From my wonderful Marquette colleague, professor in social and cultural sciences, Alexandra Crampton, who argues that the very metaphors we use make us less likely to succeed in staying healthy: 

As the Covid-19 virus circulates, so have war metaphors. UN and national leaders are using a familiar rallying cry to justify their moral authority, calls for infusions of cash, and warnings of dire consequences if demands are not met.

However, to declare war on a microbe is to miss the larger message that this lethal carrier brings; we have not been getting along well within the natural world, and we are now drawn by necessity to better imagine global citizenship. Meanwhile, this pandemic also reminds us of how technologies have enabled our big blue planet to become more of a shallow pond. Drawing from anthropologist Marshall Sahlins, the challenge is even bigger than global citizenship; it is one of true kinship with everyone – and everything— within this shallow pond.

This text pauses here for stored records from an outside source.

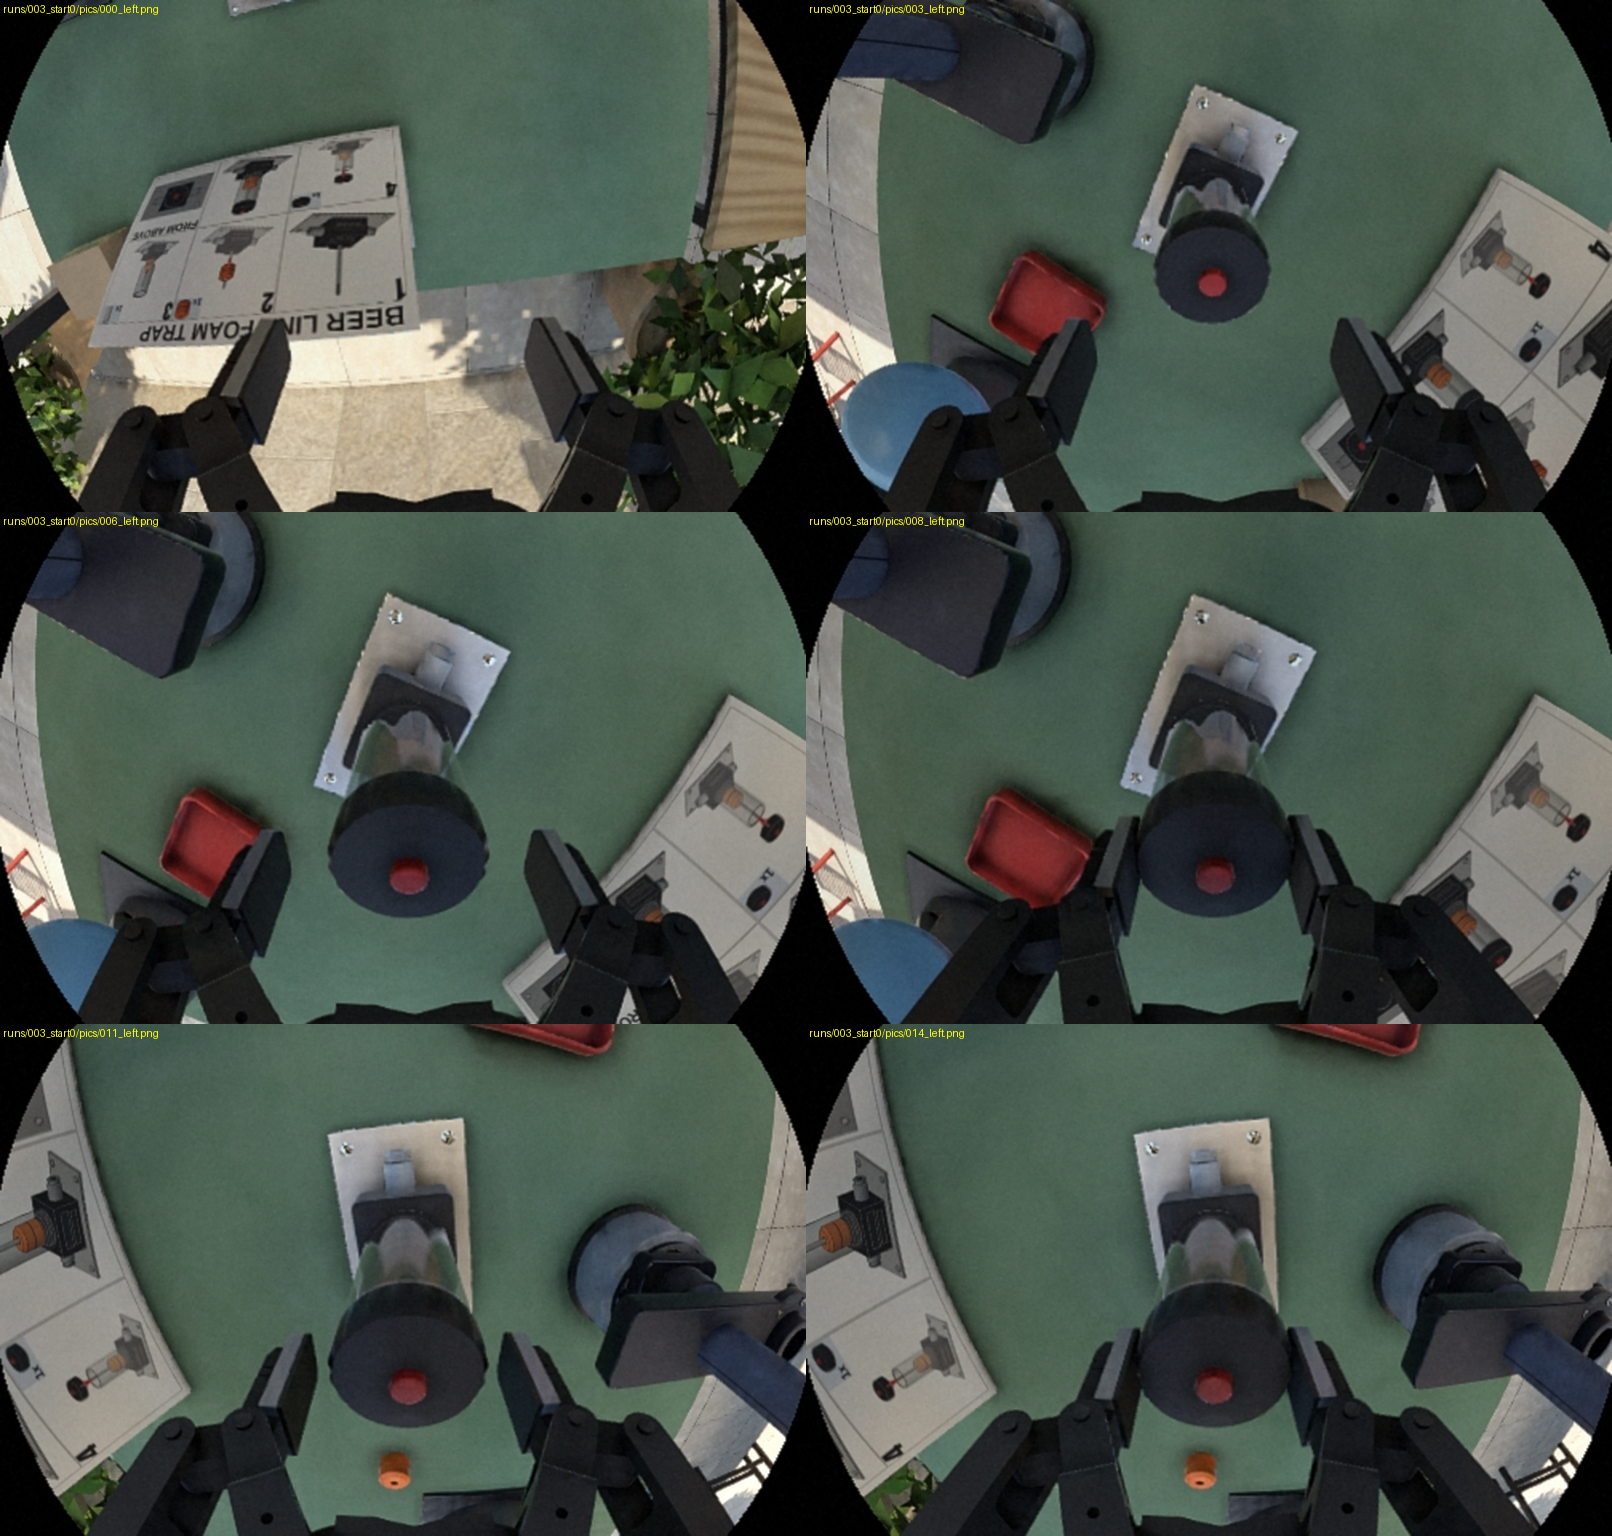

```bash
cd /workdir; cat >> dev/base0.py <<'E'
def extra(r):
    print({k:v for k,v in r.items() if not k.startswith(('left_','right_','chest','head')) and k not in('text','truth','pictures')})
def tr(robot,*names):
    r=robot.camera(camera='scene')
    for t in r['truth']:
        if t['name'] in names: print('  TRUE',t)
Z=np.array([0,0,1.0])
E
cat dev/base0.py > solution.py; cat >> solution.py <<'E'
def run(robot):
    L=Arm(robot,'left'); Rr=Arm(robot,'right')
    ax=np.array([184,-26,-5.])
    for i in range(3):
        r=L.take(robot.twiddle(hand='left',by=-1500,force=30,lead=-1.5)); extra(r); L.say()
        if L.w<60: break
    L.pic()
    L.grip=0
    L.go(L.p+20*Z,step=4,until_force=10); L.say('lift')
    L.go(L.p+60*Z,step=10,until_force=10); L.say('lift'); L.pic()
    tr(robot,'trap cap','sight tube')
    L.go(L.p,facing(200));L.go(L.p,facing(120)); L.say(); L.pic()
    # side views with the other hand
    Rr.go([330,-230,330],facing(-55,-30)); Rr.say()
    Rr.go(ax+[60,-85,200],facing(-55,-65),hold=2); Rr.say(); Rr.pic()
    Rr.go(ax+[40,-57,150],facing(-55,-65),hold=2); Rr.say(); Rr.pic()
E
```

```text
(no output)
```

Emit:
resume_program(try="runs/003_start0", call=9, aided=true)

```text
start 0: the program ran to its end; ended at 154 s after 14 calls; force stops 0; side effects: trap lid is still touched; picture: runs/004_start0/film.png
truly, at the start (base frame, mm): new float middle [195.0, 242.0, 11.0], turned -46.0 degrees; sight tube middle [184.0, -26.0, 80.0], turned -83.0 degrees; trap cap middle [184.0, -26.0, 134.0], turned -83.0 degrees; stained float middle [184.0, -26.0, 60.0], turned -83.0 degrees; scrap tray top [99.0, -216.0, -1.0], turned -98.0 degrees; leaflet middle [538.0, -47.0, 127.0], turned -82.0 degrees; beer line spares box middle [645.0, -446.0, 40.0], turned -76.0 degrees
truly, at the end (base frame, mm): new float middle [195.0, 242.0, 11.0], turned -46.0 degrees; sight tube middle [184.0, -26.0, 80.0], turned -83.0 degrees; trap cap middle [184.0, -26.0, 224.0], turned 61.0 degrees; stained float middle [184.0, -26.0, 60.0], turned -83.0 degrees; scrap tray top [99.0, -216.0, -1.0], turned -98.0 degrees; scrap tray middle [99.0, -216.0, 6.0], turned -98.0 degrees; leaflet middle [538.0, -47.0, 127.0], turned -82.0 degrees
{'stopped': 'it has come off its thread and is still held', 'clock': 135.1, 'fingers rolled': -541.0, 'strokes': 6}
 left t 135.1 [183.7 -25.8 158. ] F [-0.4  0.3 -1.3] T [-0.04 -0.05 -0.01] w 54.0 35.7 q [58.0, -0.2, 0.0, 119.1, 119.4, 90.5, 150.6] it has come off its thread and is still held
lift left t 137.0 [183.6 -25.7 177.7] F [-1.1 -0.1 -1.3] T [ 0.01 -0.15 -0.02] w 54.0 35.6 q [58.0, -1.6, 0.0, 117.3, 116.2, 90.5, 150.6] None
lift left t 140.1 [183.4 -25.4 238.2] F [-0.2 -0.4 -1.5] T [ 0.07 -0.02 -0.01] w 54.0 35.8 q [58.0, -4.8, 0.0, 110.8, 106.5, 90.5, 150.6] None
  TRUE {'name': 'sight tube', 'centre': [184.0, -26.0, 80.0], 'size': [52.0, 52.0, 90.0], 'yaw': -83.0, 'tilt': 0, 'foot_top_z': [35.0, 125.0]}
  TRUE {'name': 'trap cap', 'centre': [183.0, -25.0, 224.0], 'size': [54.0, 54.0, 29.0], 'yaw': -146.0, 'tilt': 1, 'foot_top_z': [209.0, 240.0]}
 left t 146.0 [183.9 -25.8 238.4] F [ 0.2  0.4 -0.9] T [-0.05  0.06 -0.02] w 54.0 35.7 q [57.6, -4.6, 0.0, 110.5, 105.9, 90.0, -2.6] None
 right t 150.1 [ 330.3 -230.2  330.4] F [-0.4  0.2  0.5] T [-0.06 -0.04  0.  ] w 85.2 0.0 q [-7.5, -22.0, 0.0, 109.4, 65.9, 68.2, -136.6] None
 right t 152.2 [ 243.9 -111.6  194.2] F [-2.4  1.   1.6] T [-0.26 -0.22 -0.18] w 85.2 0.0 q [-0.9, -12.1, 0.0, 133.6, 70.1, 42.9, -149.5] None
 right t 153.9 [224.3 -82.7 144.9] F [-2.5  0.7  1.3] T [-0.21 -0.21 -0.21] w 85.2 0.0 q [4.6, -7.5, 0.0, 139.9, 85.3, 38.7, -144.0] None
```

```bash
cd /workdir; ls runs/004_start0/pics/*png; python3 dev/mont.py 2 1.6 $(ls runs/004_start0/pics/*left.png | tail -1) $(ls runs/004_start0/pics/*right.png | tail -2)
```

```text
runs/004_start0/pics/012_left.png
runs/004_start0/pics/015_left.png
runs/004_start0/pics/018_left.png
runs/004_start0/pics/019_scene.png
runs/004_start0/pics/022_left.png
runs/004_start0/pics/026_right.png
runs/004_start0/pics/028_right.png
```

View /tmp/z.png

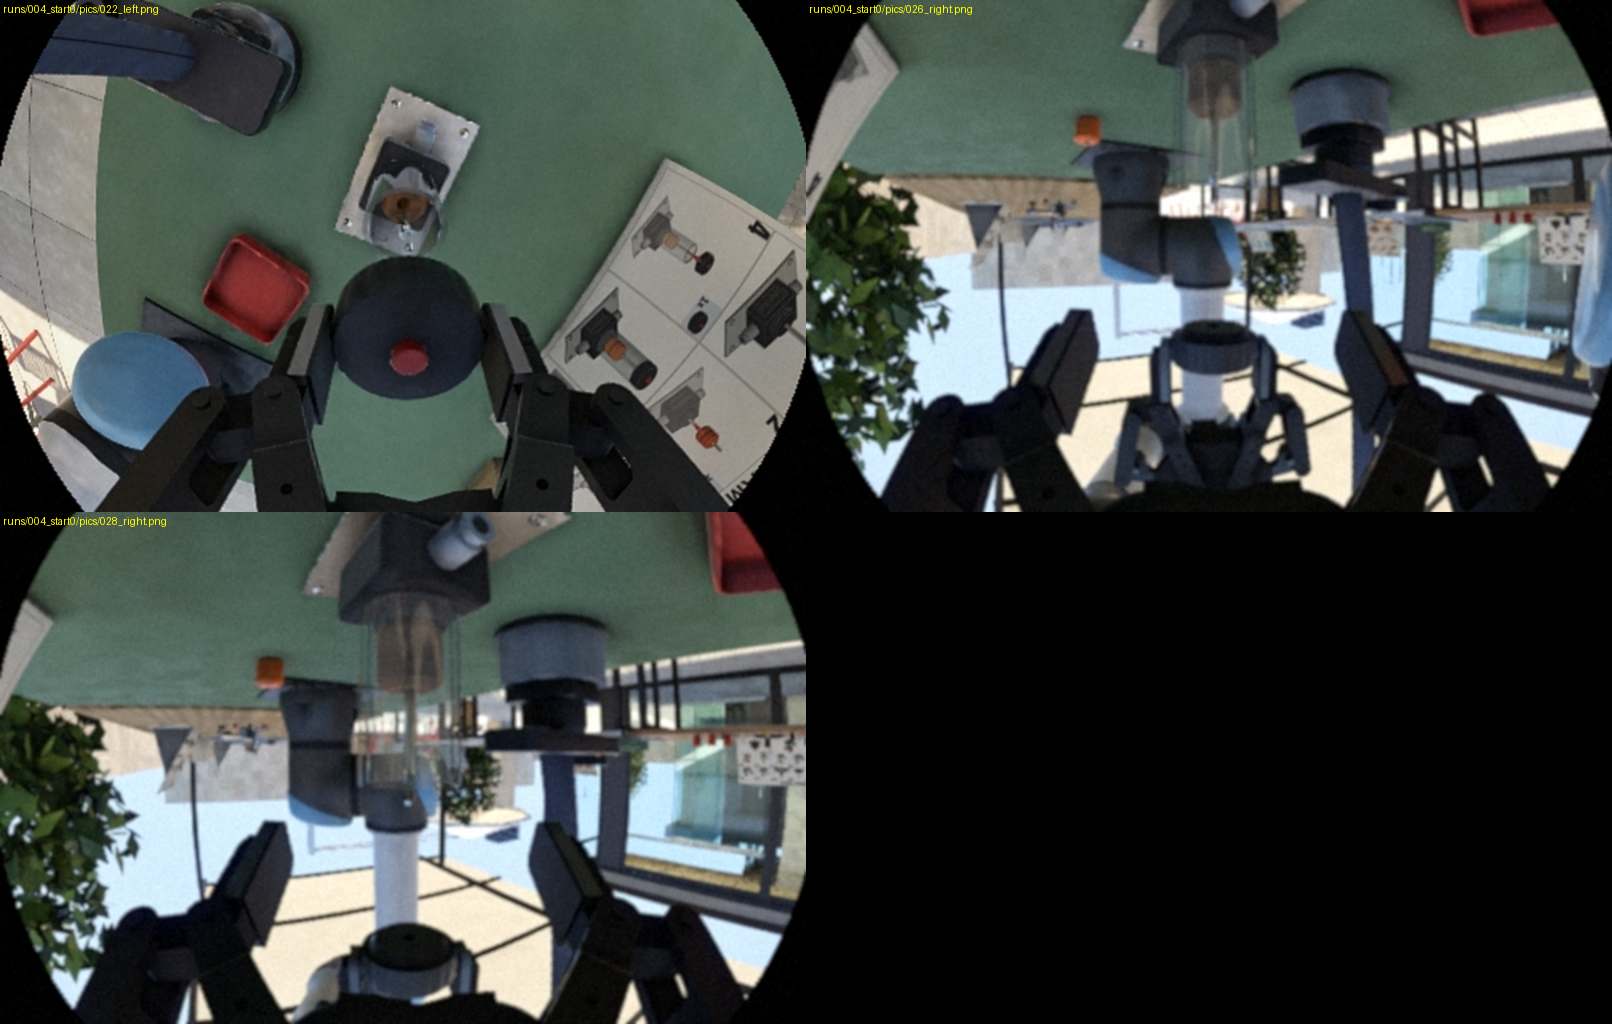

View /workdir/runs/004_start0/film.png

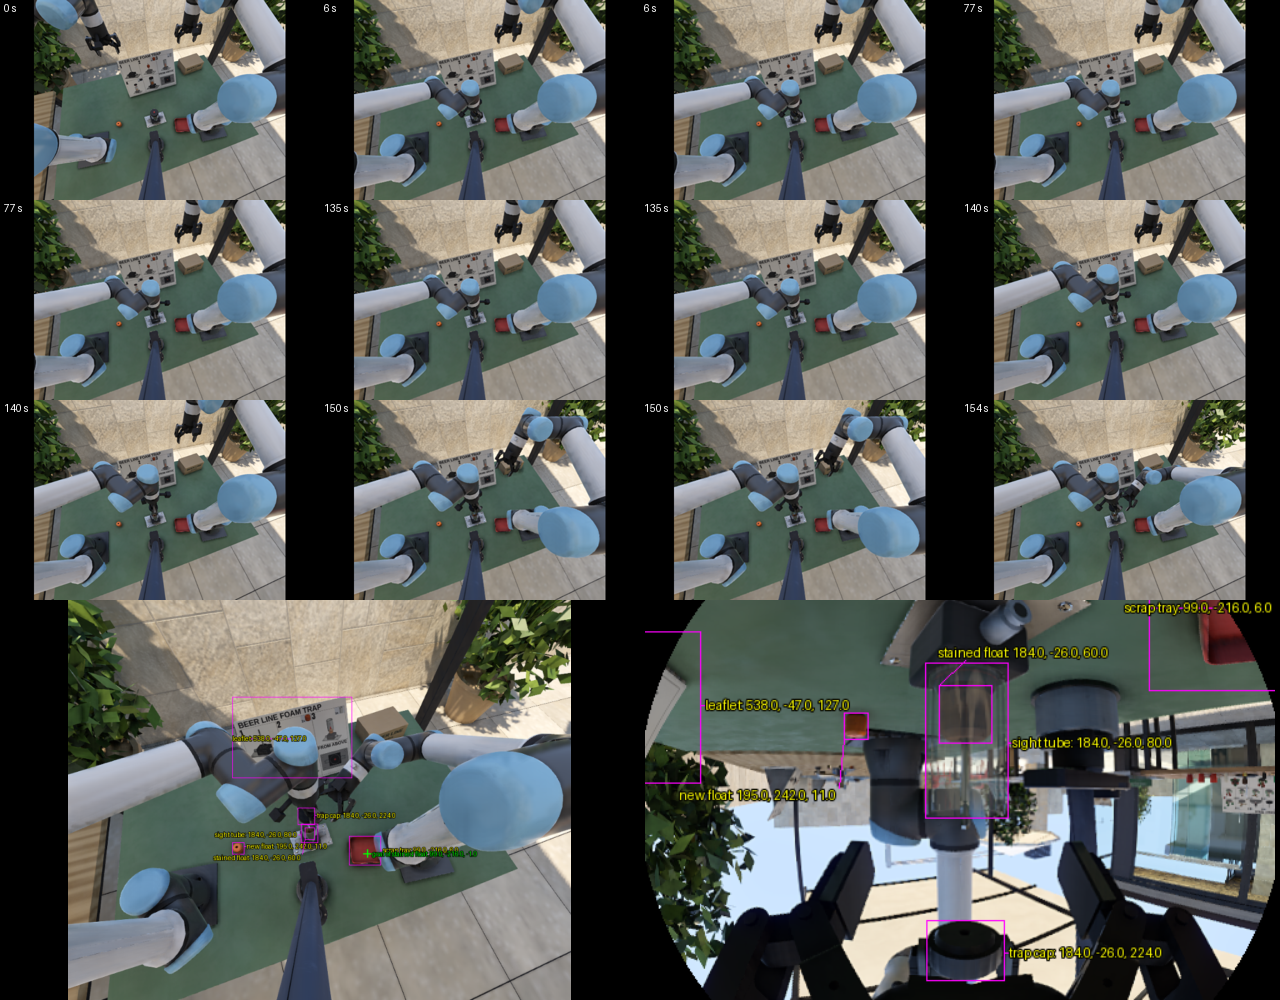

Calls to war work better in competition over larger space and for time-limited causes. They may enable short run sacrifice that turn to exhaustion in the face of systemic challenges. When the initial call becomes a chronic sacrifice, burnout and cynicism soon follow, especially when the war call contains promises of total victory by “us” against “them.” Unfortunately, viruses and microbes we will always have with us, as they quickly adapt to our interventions. We know this through unintended consequences of anti-biotics and anti-malarial drugs.

As an academic who studies modern social interventions to “do good,” I am alarmed by the ways that war language can mislead and harm when applied to social problems. The war against cancer encouraged development of highly toxic interventions and narrowed focus to finding “magic bullet” cures that proved elusive. Meanwhile, oncologists are not focused on foreign invaders because most cancers develop within individual and social bodies through a complex interplay of genetics and epigenetics. In consideration of another declared war, Steve Gillon describes how the U.S. war on poverty led to infusions of cash without sufficient time for collaboration with “targeted” communities and local leadership. Lessons from these wars sometimes teach us far more about deficits within “us” rather than an outside “them.” In general, successful interventions require time, patience, collaboration, and humility. Over time, intervention failures cost public support, resist challenge to underlying structural problems, and potentially send the dangerous message that it is intervention that is too costly. The latter narrative can be used to justify dissolution of public responsibility.

And here we are now. What we need is a learning stance, not a war room. The heroes in this pandemic are both those directly “weathering the storm” of this crisis and those racing to implement better information gathering and dissemination systems. We need this built into a global public health system that includes everyone because viruses easily cross boundaries, and are most dangerous to the most vulnerable. In the past, the call to public responsibility was cast in moral terms. Today, a virus reminds us that we can be self-interested in wanting to help the “least” among us: If all individual immune systems are strong, then then we effectively have a strong global immune system in which viruses will pass through without as much notice, without taking this larger “us” down.

If each country – and the world – fully recognized this global public health challenge, the virus would not be so devastating in physical, emotional, and financial cost. And, global health does not begin with responding to disease. It begins with physical and social environments from which healthy immune systems develop. Public health, then, requires attention not only to human bodies but also to the larger political-economies upon which these bodies depend. Our problem in the 21st century is not how to win the war of all wars (history keeps repeating that the last war provides an opening to the next) but rather how to co-exist within an unprecedented global reality of interconnection and interdependence – among people, economies, and microbes.

For now, current crisis intervention reveals systemic weaknesses. While the intervention is for most is to attempt total withdrawal in private shelters, professional others are sent to the “frontlines.” Leaders praise health care workers as “soldiers” sent to battle and yet they have little to no protection; imagine soldiers without helmets as bullets rain down, running into battle without basic masks and gloves. Casualties cannot be blamed solely on a new virus when public services have been left underfunded for years.

In the aftermath of this pandemic, how will we recover from learning yet again lessons of humanity’s inhumanities (that is, “man’s inhumanity to man”)? We can learn from this moment, and the public is eager for assurance. Global security in past wars included such policies as “Mutually Assured Destruction.” Can’t we do better than to pit ourselves against each other in search for mutual survival? Are there not lessons from this global moment that teach us of mutual dependency? And, in the heartwarming stories of people reaching out to each other in crisis, for care, cure, and comfort, is there not a lesson of mutually (re)assuring dependencies? From combat to compassion, can there not be a new rallying cry for this 21st century, global age? Not as “us” against “them” but as in “we are in this together” because there is no next planet, or time, to waste.

This pandemic is a crisis and a further warning, not a call to war. As with climate change, the challenge is how we will mutually exist… several billion people on our little patch of shared existence, viruses and all.